Goals are funny things.  On the one hand, they provide motivation, an end to shape and target your means, the light at the end of the tunnel.  They help you keep your eyes on the prize, to remember that it’s a marathon not a sprint, and every incremental step towards that goal becomes fuel for taking the next, harder step.

On the other hand, what happens when you reach your goal?  There’s that feeling of exaltation – I did it!  The feeling of pride, of joy, it’s amazing, and makes all that hard work worthwhile.  Then you get up the next day.  What then?  Celebrate with an ice cream sundae? (Note: DO NOT celebrate with an ice cream sundae)  Take the day off and bask in your own awesomeness?  (See previous note)

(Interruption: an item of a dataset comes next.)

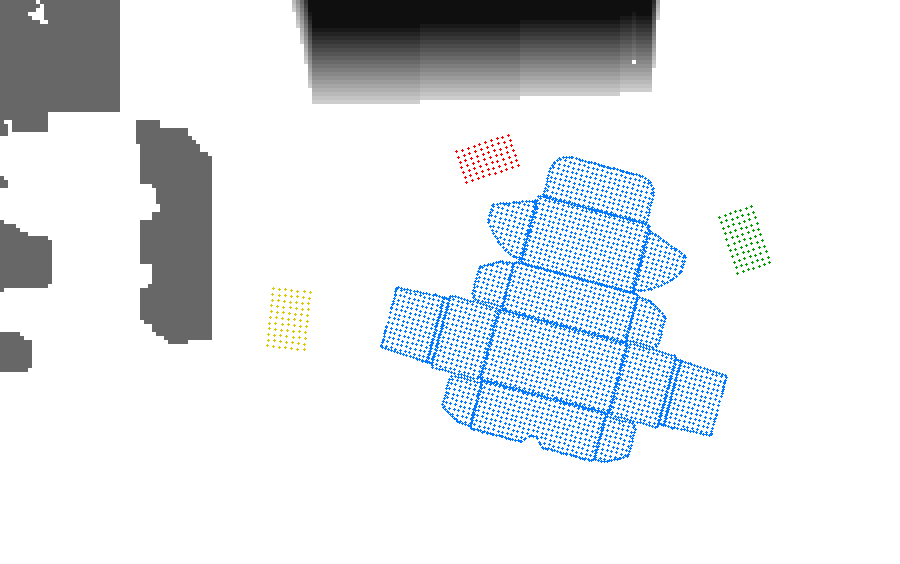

It’s tough, but the only thing you can do, should do, NEED to do, is set a new goal.  In a lot of cases, it isn’t necessarily weight related, which is a good thing.  It could be, of course: you’ve lost that first 20 pounds, maybe you want to chip at the next ten or twenty.  Maybe, though, it’s a good time to shift your thinking away from that scale you’ve been chained to.  Maybe it’s targeting body-fat percentage.  Maybe it’s running that marathon or triathalon you’ve always wanted to do.  Maybe it’s doing 100 pushups in a row.  Whatever it is, set it and NEVER forget it.  It helps keep your eyes on a new prize, shifts your thoughts away from a number on a scale (which will continue to go down on its own as you keep working).  The important thing is to keep your new habits that helped you reach your goals in the first place.  They should be second nature now, and they NEED to be sustainable.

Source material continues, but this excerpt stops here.